On pourrait croire qu'on a que le point de vue serbe, mais de la même façon, on va obtenir quelques éléments du côté kosovar qui vont exactement dans le même sens. Ainsi, vous êtes-vous peut-être interrogé sur le titre de ce roman, "Couleur pivoine". Pourquoi le choix de cette fleur si particulière qui n'est pas forcément la première à venir à l'esprit quand on pense à une fleur rouge.

Avant de répondre, un rappel : "Couleur pivoine" est la deuxième enquête de Milena Lukic après "Couleur bleuet", déjà paru aux éditions Héloïse d'Ormesson et chroniqué sur ce blog.

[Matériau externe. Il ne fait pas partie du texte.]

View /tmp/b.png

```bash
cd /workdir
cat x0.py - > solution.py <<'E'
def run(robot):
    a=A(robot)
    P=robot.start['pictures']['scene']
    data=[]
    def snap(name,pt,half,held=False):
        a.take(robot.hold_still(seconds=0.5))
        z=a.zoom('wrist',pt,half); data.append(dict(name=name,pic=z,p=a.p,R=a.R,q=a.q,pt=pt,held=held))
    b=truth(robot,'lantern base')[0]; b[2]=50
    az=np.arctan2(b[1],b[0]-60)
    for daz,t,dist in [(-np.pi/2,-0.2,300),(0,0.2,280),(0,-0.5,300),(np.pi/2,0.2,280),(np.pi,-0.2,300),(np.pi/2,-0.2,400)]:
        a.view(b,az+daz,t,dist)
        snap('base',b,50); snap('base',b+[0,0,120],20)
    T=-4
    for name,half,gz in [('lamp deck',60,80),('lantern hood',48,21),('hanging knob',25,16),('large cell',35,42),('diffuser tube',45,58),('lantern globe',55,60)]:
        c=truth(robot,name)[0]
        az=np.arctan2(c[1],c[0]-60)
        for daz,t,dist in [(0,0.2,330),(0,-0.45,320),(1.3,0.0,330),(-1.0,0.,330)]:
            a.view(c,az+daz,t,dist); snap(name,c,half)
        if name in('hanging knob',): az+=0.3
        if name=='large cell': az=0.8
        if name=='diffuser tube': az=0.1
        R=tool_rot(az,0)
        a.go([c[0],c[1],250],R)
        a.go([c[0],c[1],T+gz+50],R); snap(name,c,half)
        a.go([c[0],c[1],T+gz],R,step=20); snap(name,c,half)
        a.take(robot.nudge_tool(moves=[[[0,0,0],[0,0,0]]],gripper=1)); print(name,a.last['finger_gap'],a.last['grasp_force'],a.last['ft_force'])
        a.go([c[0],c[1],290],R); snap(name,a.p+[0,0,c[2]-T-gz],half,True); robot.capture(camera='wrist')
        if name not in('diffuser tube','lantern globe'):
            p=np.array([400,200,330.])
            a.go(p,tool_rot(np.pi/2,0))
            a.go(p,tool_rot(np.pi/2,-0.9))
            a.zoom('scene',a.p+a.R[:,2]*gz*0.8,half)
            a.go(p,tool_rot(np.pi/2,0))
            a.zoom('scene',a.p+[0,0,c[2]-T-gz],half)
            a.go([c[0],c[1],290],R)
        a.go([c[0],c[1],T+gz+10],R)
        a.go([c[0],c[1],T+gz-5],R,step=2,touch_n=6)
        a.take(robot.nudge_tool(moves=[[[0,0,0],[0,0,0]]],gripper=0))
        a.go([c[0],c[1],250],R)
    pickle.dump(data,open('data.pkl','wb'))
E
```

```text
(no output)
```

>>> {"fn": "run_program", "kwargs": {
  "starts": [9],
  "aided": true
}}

Bleu, rouge, on peut avancer sans peur de se tromper que la troisième enquête aura dans son titre une fleur blanche, ce qui viendra compléter le drapeau serbe. Pourquoi pas le muguet ?

Voilà pour les couleurs. Mais cela ne nous dit pas pourquoi la pivoine, et pas le coquelicot ou l'anémone, par exemple. La réponse, on la trouve dans le cours du roman : la pivoine y apparaît comme un symbole fort pour le Kosovo. Et, là encore, avec une dimension historique et nationaliste claire, puisqu'elle fait référence à une fameuse bataille, la bataille du champ des merles ou de Kosovo Polje.

Je ne vais pas vous donner ici un cours d'histoire, mais cet événement guerrier, qui s'est déroulé en 1389, est déjà un tournant dans l'histoire commune des pays qui deviendront au tournant du XXIe siècle, la Serbie et le Kosovo. Encore une fois, pas besoin d'être un historien chevronné, le simple récit de cette bataille suffit pour comprendre l'importance qu'elle revêt encore de nos jours...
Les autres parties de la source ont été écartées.